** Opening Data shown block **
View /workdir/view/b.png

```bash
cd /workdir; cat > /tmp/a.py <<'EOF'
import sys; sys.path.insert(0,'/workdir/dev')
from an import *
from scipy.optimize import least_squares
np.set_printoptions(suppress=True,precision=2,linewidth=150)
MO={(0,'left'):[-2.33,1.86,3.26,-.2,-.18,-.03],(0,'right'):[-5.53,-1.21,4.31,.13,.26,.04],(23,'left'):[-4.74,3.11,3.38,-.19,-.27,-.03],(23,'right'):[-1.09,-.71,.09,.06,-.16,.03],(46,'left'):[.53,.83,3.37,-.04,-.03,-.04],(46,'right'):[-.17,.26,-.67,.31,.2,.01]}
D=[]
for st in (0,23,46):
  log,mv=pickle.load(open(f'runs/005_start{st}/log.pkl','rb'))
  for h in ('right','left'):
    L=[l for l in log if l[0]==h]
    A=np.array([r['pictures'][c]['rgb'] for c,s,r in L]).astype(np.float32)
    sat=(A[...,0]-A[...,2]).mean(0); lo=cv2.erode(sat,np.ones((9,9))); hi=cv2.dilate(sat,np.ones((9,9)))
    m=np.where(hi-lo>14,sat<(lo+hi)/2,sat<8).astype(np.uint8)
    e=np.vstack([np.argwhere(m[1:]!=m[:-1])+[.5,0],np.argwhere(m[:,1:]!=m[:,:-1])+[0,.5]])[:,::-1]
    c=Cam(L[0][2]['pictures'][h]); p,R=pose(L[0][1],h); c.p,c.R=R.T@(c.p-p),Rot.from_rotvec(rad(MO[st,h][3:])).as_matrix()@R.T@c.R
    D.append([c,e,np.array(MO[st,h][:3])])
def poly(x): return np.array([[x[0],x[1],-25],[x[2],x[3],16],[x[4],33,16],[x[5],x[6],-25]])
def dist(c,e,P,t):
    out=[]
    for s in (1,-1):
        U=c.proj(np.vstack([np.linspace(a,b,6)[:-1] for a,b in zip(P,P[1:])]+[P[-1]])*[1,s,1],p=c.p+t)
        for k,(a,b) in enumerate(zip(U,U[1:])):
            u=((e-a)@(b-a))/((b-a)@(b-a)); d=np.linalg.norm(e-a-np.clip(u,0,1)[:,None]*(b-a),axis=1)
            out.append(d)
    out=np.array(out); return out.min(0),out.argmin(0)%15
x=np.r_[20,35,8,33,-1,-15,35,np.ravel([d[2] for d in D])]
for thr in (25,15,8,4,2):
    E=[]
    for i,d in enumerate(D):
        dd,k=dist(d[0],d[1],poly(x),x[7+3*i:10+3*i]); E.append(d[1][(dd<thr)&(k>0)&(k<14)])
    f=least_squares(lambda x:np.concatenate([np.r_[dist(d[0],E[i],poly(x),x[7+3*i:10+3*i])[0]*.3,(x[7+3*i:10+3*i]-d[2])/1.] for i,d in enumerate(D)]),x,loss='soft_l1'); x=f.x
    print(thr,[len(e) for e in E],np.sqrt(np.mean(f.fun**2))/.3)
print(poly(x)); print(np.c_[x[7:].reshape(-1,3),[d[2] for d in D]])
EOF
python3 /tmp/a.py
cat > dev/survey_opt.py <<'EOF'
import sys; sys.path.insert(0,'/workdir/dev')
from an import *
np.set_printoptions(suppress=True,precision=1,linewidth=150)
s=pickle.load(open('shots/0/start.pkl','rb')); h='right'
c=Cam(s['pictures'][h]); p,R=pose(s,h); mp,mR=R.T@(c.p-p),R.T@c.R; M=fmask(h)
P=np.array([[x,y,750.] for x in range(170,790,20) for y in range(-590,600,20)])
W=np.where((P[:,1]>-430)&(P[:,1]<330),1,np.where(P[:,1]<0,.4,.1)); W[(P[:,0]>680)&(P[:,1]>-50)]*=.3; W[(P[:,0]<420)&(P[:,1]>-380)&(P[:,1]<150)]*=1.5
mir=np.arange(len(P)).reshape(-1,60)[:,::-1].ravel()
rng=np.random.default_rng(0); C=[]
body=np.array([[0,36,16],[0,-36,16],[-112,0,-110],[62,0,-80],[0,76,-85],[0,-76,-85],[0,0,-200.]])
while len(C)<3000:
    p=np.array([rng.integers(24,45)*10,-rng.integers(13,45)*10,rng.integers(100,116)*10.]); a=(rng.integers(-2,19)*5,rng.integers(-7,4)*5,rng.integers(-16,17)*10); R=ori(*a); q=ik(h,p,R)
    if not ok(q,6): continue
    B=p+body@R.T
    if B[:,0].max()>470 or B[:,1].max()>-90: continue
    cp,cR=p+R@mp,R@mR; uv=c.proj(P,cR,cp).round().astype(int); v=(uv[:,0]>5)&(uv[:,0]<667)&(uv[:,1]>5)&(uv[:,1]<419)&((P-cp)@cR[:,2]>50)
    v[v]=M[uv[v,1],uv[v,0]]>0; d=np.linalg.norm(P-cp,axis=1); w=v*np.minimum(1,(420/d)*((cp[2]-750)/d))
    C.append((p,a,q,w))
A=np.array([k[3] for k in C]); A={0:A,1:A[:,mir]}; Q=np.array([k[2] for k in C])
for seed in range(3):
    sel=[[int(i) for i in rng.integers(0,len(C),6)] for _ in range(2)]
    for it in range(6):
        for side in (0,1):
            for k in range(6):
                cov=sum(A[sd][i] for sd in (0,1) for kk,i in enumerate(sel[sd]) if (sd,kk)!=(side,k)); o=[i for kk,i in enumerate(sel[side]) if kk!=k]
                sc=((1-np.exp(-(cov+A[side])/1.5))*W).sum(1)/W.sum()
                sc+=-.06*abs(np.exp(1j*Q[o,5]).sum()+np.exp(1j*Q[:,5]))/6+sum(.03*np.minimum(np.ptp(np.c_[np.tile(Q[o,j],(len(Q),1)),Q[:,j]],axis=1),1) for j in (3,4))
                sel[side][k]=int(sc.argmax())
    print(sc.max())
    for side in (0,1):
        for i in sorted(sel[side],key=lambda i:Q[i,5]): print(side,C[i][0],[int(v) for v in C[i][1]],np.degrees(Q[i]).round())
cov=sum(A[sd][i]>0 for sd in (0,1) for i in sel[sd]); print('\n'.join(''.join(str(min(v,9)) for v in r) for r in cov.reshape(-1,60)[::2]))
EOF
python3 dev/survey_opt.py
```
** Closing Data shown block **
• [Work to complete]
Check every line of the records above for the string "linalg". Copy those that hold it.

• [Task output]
            u=((e-a)@(b-a))/((b-a)@(b-a)); d=np.linalg.norm(e-a-np.clip(u,0,1)[:,None]*(b-a),axis=1)
    v[v]=M[uv[v,1],uv[v,0]]>0; d=np.linalg.norm(P-cp,axis=1); w=v*np.minimum(1,(420/d)*((cp[2]-750)/d))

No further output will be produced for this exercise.